One of the biggest problems that first time home buyers run into in the process of home buying is the language barrier. Yes, the documents you would have to read and sign would be in English but the terms used are not necessarily easy to understand. One of the most common terms thrown around is mortgage and it is surprising to see that many interested home buyers do not have a concrete idea what it really is.

Let us first start with the definition. Mortgage is a written document containing two parties, the mortgagor and the mortgagee. The mortgagor is you, the home buyer or the borrower. The mortgagee is the lender. It could be a bank or any financial institution that would lend the money that would go toward the purchase of the property. The real estate will be used as the collateral for the loan.
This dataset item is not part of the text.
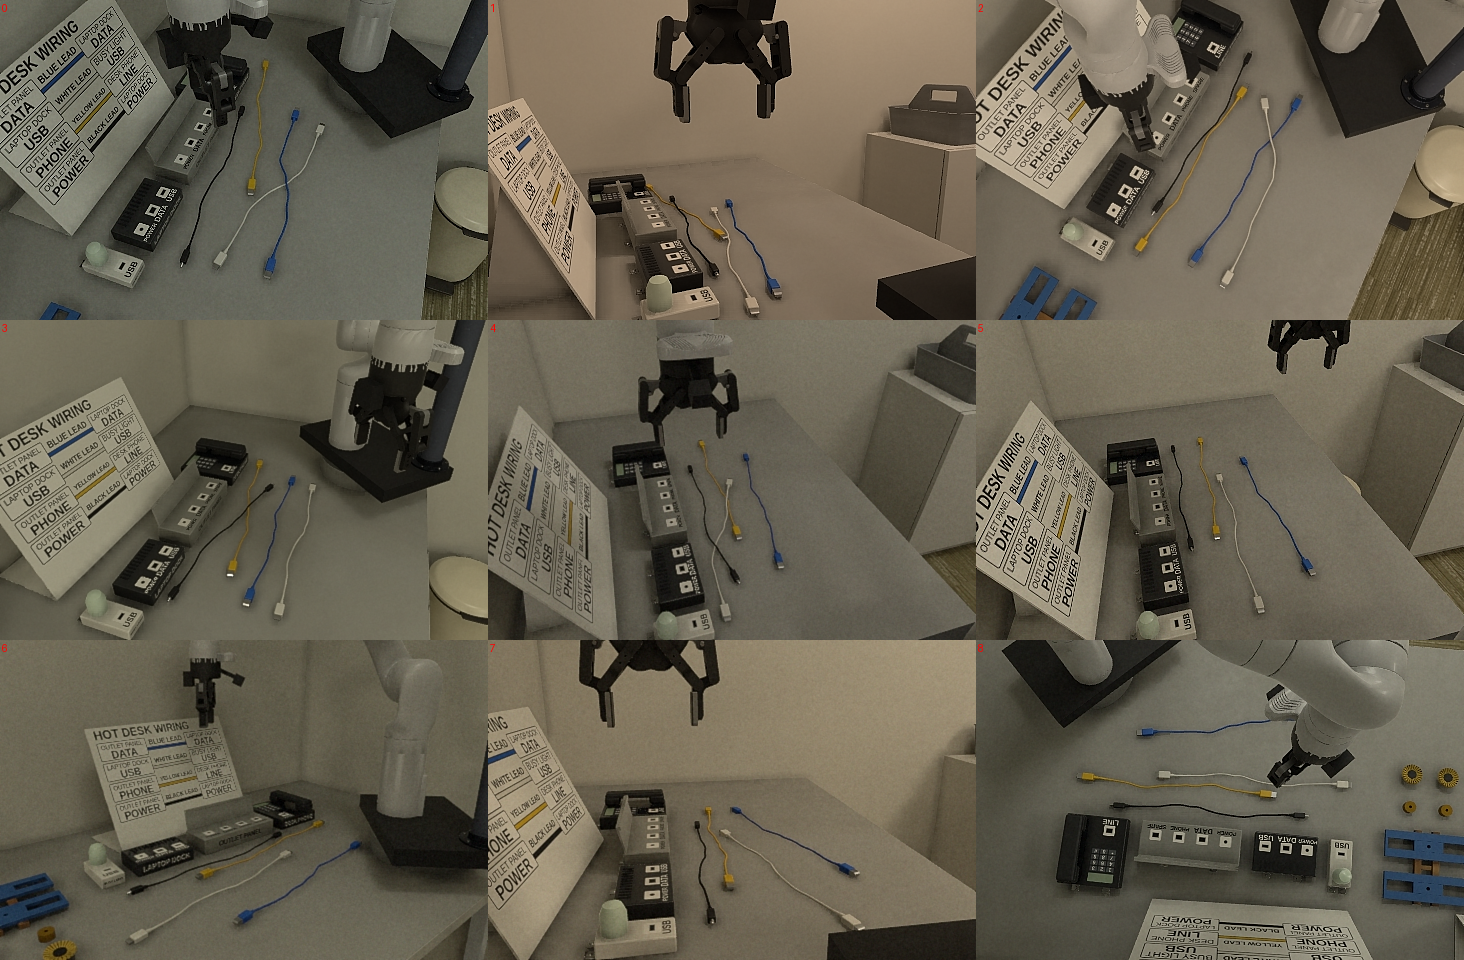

In case the borrower failed to pay the loan, the lender would then have the right to gain possession of the property. This phase is foreclosure. Different states have different laws regarding the period for the property to go into foreclosure.

Now that we have a clear understanding of what a mortgage is, let us look at how you can use it to your advantage as a buyer. Let’s say that you are starting out with a family and you may think that you are too young to pay for the property in cash. You may have some sizeable amount of money in a bank but you are also planning to use it on other important things.

With a mortgage, you can afford to free up those finances. This means you would have more freedom as far as spending your savings on. You do not have to empty your savings account to buy your first house and end up with too little to spend on other important things.

If you are therefore looking to make your first home in MN, before you use an MLS MN database make sure that you understand the options open to you as a first time home buyer.

Tips When Looking For Short Sale Listings On MLS

While resorting to buying a short sale property is not the best move to make each and every time, there are times when conditions are right to get big savings with short sales. If you therefore understand more than the basics of short sale and you think that it is the best choice you have when looking for that new property in Minnesota, you can take advantage of MLS MN to aid you in your quest to find such properties.

To help make the hunt easier for you, please take note of the tips below because listings would not necessarily be tagged as a short sale. Lenders have complained heavily about that practice. As a result you need to be on the lookout for terms that real estate agents use to indicate that a property might be a short sale. Below are some of these terms:

1. Subject to bank approval.
2. Pre-foreclosure.
3. Notice of default.
4. Give the bank time to respond.
5. Pre-approved by bank.
6. Headed for auction.

By being on the lookout for such terms, you could have an easier time combing through the choices that an MLS might give you.
Even with these things though, it is still best to work with a real estate agent, especially one who is well-versed with the process involving short sale properties. These individuals would be more than qualified to provide you with the tips you would need to pull off a deal that would leave you with plenty of savings.

Aside from a real estate agent you can trust, it is also strongly recommended that you approach a lawyer if you have any questions regarding the laws surrounding short sales. Since buying a home is a life-changing thing to do, it make sense that you cover all your bases even if that means paying for the services of a competent lawyer.